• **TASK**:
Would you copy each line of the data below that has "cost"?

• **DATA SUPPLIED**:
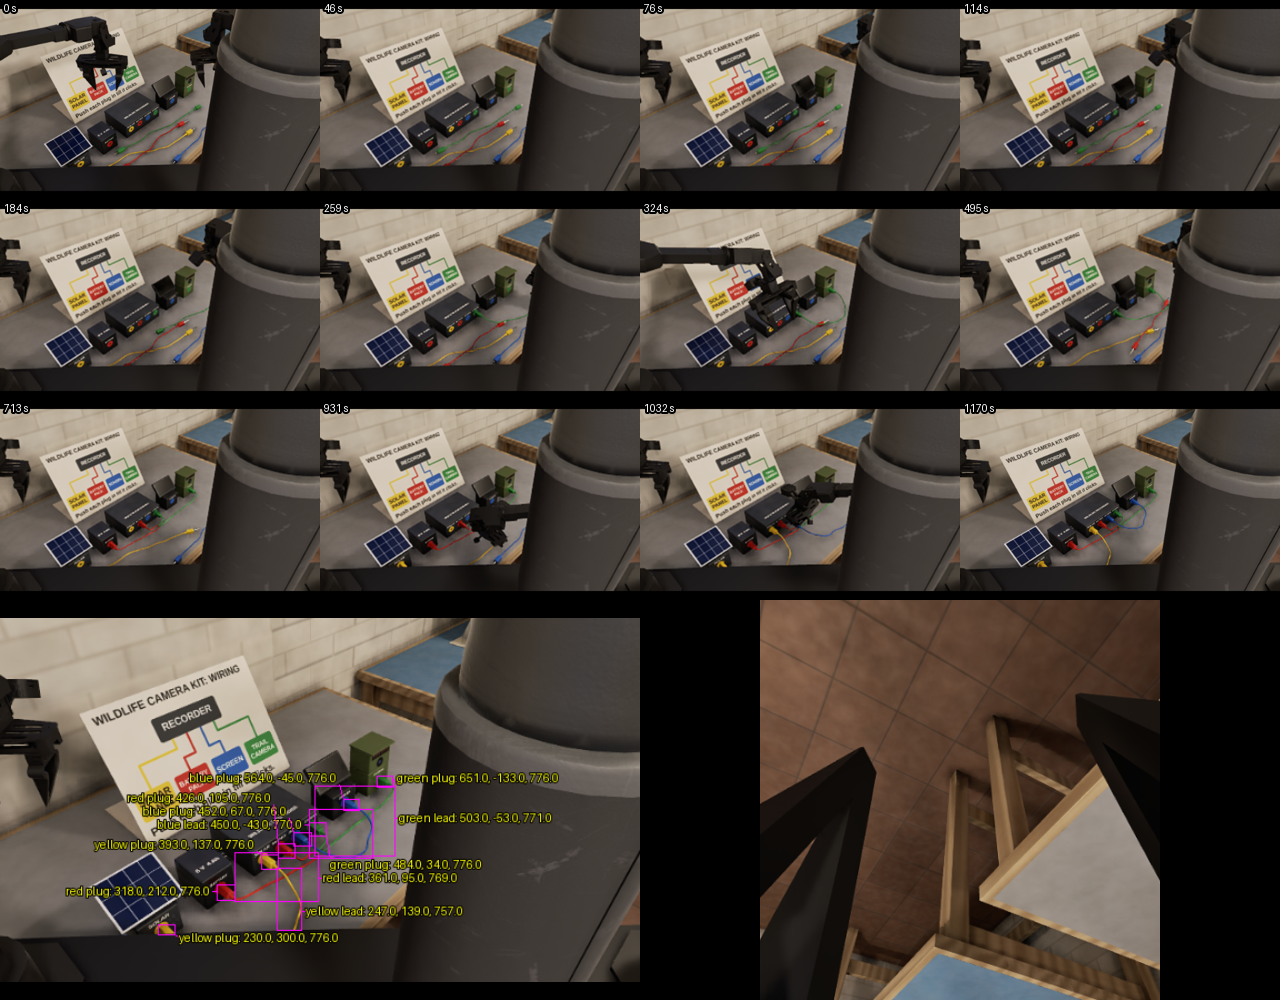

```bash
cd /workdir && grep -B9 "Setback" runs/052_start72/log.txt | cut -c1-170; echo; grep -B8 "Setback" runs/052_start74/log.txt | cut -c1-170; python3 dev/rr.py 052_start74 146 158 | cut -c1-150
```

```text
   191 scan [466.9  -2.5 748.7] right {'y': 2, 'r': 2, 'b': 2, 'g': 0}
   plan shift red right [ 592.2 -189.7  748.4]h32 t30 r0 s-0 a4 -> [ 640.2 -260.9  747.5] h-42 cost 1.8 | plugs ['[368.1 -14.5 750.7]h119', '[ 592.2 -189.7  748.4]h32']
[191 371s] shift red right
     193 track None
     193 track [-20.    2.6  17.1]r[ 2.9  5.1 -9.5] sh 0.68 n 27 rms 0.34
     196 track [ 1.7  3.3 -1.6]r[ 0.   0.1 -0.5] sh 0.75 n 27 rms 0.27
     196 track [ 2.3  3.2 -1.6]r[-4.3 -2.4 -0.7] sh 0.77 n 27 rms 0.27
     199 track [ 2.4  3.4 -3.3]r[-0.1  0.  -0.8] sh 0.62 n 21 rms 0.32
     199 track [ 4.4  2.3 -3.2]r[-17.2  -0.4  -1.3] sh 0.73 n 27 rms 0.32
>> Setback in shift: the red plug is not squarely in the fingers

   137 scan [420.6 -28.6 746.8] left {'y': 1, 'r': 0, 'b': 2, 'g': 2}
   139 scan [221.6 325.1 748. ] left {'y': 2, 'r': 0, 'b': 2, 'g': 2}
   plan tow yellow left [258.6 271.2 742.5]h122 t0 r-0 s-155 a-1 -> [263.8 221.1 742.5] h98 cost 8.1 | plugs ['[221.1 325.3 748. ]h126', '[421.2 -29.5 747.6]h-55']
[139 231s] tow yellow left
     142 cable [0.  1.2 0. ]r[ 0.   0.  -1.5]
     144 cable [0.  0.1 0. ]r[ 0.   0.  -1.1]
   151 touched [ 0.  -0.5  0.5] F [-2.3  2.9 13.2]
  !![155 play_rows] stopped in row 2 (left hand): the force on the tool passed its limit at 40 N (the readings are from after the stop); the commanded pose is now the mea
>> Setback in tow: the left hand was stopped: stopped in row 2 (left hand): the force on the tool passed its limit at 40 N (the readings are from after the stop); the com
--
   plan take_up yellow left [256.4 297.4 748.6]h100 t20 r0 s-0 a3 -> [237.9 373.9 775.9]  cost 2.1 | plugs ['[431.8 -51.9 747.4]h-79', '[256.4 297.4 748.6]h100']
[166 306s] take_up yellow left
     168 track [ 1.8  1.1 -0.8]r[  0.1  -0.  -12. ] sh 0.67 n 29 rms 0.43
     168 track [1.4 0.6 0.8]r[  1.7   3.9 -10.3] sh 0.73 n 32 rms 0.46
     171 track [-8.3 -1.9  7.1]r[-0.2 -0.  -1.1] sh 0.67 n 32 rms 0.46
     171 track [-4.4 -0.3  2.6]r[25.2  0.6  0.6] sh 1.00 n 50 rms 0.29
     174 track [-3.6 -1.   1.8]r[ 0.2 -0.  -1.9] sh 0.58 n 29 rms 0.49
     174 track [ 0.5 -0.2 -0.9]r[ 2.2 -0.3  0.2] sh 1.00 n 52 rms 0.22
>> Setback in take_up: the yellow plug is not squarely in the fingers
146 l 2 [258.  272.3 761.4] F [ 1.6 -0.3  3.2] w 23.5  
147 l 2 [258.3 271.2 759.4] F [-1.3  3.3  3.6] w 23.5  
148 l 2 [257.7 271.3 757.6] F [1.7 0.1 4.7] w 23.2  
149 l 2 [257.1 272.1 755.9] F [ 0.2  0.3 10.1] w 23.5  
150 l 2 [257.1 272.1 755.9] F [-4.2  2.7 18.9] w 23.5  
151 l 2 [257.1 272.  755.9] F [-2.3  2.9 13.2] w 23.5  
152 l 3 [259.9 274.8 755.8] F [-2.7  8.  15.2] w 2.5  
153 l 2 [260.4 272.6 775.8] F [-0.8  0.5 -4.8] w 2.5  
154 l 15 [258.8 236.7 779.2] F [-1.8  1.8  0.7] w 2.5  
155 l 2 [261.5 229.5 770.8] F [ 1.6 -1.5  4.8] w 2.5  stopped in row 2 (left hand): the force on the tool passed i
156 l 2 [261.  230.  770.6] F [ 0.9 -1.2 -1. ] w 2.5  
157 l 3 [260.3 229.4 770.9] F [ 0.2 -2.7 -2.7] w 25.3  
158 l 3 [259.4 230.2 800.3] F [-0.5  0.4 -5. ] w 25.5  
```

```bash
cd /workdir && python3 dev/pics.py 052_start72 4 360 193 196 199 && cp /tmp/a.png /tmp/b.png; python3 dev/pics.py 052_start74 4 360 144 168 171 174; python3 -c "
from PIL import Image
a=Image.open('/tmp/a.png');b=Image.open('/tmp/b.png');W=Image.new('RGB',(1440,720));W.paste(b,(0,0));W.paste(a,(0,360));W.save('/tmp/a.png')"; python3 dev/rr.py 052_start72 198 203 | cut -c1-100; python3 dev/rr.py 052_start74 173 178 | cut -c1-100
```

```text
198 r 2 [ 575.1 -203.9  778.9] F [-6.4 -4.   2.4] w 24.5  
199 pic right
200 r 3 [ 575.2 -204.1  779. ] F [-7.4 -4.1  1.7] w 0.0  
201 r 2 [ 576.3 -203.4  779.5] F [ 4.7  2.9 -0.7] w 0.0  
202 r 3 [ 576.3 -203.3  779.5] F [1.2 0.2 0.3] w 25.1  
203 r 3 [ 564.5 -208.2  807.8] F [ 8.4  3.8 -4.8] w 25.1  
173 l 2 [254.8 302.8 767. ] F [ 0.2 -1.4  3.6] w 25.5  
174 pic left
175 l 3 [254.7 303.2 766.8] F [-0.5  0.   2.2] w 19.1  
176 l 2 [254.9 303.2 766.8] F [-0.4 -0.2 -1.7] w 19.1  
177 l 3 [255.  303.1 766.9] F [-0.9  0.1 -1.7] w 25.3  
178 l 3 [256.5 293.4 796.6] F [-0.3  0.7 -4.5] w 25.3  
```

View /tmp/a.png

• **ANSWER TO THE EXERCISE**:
   plan shift red right [ 592.2 -189.7  748.4]h32 t30 r0 s-0 a4 -> [ 640.2 -260.9  747.5] h-42 cost 1.8 | plugs ['[368.1 -14.5 750.7]h119', '[ 592.2 -189.7  748.4]h32']
   plan tow yellow left [258.6 271.2 742.5]h122 t0 r-0 s-155 a-1 -> [263.8 221.1 742.5] h98 cost 8.1 | plugs ['[221.1 325.3 748. ]h126', '[421.2 -29.5 747.6]h-55']
   plan take_up yellow left [256.4 297.4 748.6]h100 t20 r0 s-0 a3 -> [237.9 373.9 775.9]  cost 2.1 | plugs ['[431.8 -51.9 747.4]h-79', '[256.4 297.4 748.6]h100']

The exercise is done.